- What is Scleritis?
- Scleritis Symptoms
- Scleritis Causes
- Scleritis Diagnosis
- Scleritis Treatment
- Topical Anti-inflammatory medications
- Oral NSAIDS
- Oral corticosteroids
- Immunosuppressive drugs
- Surgical management
What is Scleritis?
This is an inflammatory disease which is serious and which affects the white outer coating of the eye, known as the sclera – normally referred to as the whites of the eye. This is the tough, white tissue which gives the eye its shape and which protects the eye. This is a chronic and painful disease and approximately 50% of cases are contracted along with the association of other disease including granulomatosis or rheumatoid arthritis. It can also be attained thru disorders of menstruation and is fairly common among young women. This is a potentially blinding inflammatory illness that is categorized by swelling as well as cellular intrusion of the scleral as well as the episcleral tissues.

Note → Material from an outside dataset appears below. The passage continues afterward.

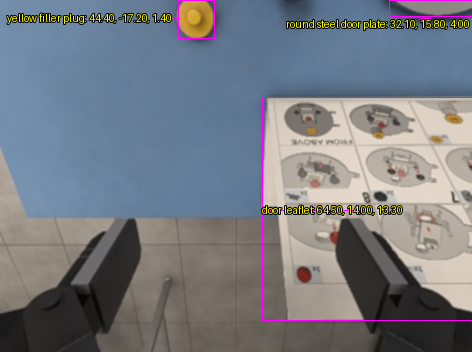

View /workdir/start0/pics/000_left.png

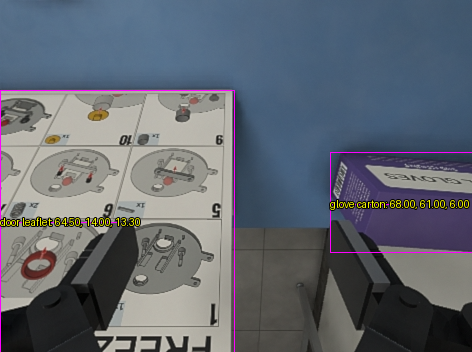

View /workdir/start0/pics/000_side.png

The disorder occurs most frequently in individuals who are 30 to 60 years of age – it is very rare to occur in children. If scleritis is left untreated it can spread to the surrounding features in the eye and damage the eye itself, causing problems in vision.
The major symptoms of scleritis are redness in the whites of the eye as well as pain. These symptoms normally gradually develop but eventually become severe. The redness can become a very intense purple. The pain radiates from the eye to adjacent areas of the face and head. Less commonly, the eye can become teary as well as very sensitive to light and the individual can lose some vision.
- Blurred vision
- Eye pain and tenderness – severe
- Red patches on the normally white part of the eye
- Sensitivity to light – very painful
- Tearing of the eye
The symptoms of scleritis may affect only one or both eyes. A rare form of this disease causes no eye pain or redness. If not diagnosed and treated fairly promptly, complications can develop which are serious. These include puncture of the eyeball, loss of vision as well as loss of the eyeball.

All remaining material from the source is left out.